When it first appeared in history, dromomania was used in order to describe the uncontrollable urge to walk and it was linked with cases where patients presented with an urge to travel similar to that of being in an automatic state while they were travelling.

The most prominent case is that of Jean-Albert Dadas who was a gas-fitter from Bordeaux, France and who would suddenly start walking and finally reach far-flung cities such as Moscow and Prague without having any recollection of his travels to these places.

Nowadays, dromomania is mainly considered to be an equivalent of the dissociative fugue diagnosis certain patients get which essentially comes to describe the loss of memories, personal identity, and other identifying characteristics of one’s identity for a period of days, weeks or even months, similar to the ‘loss of time’ Dadas had experienced during his travels.

The Difference Between Enjoying Travel and Being Addicted to Travel

From people competing to win the title of the ‘World’s Most Traveled Person’ to others simply not being able to live a standard lifestyle, there are quite a few differences that can play an important role in whether a compulsion to travel and travel habits are truly impacting your life in a negative way.

In most cases, people organise their daily lives in a way that can be considered rather predictable. Instead of focusing on personal and professional growth, they tend to cling on to travelling to feel something exciting that can help them escape, even momentarily.

While travel addiction is not officially recognised as an addiction in the DSM or by the psychiatric community in general (bar dromomania), some experts do argue that travelling can become a behavioural addiction (like gambling). Speaking to Conde Nast Traveler on the topic, Dr Michael Brein, a social scientist who specialises in travel, said:

Travel addiction is much more psychological [than biochemical]. Like anything, if you let it overwhelm you, it can have serious effects on other aspects of your life.

Based on his experience, however, he has only come a very small minority of people who he would class as having an impulse-control addiction like dromomania. Brein added that:

once you realize that the experience of travel is extremely rewarding and unlike anything else, the more you want to keep doing it.

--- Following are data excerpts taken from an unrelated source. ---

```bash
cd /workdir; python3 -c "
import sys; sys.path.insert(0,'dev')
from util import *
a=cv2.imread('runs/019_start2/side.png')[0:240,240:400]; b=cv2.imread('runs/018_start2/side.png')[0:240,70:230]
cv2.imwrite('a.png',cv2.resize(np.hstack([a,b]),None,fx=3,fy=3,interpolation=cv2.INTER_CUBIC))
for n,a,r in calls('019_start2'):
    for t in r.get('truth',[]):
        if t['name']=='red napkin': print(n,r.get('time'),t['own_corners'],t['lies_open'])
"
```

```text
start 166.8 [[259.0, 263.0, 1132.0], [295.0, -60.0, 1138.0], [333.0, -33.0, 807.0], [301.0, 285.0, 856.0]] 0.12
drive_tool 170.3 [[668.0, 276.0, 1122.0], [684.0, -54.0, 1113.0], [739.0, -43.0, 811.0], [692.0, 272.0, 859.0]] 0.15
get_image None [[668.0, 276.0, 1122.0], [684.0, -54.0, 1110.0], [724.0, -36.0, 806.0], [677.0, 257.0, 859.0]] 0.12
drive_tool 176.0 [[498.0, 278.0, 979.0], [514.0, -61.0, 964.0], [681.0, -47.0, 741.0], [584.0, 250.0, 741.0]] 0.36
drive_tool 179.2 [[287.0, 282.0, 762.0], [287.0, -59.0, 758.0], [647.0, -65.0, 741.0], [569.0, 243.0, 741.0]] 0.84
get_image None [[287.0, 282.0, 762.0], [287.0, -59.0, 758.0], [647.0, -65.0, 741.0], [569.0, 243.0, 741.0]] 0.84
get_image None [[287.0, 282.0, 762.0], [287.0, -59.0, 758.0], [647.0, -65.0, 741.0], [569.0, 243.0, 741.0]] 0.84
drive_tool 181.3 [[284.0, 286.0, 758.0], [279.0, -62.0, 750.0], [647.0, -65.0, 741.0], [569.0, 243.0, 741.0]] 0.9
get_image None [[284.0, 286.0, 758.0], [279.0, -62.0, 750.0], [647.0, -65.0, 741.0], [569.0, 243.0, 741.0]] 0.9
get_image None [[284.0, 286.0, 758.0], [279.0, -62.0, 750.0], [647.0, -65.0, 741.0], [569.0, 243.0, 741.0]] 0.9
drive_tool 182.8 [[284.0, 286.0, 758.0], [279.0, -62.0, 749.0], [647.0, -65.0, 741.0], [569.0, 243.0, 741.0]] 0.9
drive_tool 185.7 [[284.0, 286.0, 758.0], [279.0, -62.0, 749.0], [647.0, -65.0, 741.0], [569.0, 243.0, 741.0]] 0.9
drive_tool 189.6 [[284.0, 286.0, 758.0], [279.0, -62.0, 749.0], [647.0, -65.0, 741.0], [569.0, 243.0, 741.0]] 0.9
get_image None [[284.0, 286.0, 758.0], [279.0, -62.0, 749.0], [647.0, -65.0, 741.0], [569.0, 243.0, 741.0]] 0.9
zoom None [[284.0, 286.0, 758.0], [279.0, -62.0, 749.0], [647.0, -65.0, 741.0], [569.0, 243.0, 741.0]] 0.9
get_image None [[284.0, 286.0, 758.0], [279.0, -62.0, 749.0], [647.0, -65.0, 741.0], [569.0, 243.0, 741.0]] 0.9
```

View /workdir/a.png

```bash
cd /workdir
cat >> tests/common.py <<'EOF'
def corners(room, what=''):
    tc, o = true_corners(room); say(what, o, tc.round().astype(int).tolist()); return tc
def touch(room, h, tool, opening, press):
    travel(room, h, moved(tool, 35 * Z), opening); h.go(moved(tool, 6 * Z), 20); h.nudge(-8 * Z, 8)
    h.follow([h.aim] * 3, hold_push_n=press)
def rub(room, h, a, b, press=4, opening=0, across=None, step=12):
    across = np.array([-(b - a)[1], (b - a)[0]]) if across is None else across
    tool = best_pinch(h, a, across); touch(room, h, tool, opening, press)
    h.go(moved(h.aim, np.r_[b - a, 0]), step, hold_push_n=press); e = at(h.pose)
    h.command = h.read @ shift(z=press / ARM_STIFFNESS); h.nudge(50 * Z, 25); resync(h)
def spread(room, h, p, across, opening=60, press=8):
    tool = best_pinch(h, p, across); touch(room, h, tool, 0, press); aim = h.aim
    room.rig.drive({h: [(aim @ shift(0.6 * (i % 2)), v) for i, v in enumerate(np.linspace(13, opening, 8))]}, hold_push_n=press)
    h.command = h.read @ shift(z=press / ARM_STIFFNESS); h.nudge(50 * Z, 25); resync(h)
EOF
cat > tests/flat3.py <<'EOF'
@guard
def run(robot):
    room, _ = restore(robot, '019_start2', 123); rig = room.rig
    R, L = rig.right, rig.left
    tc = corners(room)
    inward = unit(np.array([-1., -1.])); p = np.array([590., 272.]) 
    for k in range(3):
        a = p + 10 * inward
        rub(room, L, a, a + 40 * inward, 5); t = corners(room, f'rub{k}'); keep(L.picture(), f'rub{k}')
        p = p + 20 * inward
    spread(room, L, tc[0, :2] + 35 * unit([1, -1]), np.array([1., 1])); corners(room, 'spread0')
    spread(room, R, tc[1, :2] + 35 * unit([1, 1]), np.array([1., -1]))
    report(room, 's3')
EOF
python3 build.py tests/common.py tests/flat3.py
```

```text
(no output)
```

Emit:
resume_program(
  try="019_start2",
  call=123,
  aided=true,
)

It’s a kaleidoscope of new sights, sounds, and experiences at every turn, and successfully navigating these unfamiliar situations is the best way for a person to achieve the higher-level needs found in Maslow’s pyramid.

Travelling can lead to ‘peak experiences’ (which Maslow defines as “moments of highest happiness and fulfilment”) and Maslow argued these sorts of experiences meet out higher-level needs of human fulfilment, those that go beyond the lower and more basic needs of survival, safety, belonging, and esteem. If you are addicted to travel, what may be occurring is a behavioural response to the kind of emotional fulfilment that travel offers. Once you experience the ‘emotional high’ of travel, it can be hard to push it to one side and forget about it.

Eventually, though, many of those that travel consecutively will come to find that this process can end up becoming repetitive and tiring and other human needs – such as having roots, being part of a community, and broader personal growth – could start to kick in. Even for those who like to travel a lot and always have an urge to travel, this may not necessarily be a problem. Some people may be naturally more inclined to travel or find that regular travel can be healthily integrated into their lives. They may have a healthy obsession with travel. For others who may have an unhealthy relationship to travel, as a form of escape, this doesn’t always indicate an ‘addiction’ per se. But they may have an unhealthy obsession or habit.

It can be useful to keep in mind a Stoic perspective when thinking about one’s attitude towards travel. By taking a close look at your impulse to travel and what you’re getting out of travel, it will be easier to find out if travel is ultimately beneficial or a sign of avoiding something that needs addressing. As the Stoic philosophers warned us, a strong urge to travel deserves self-examination.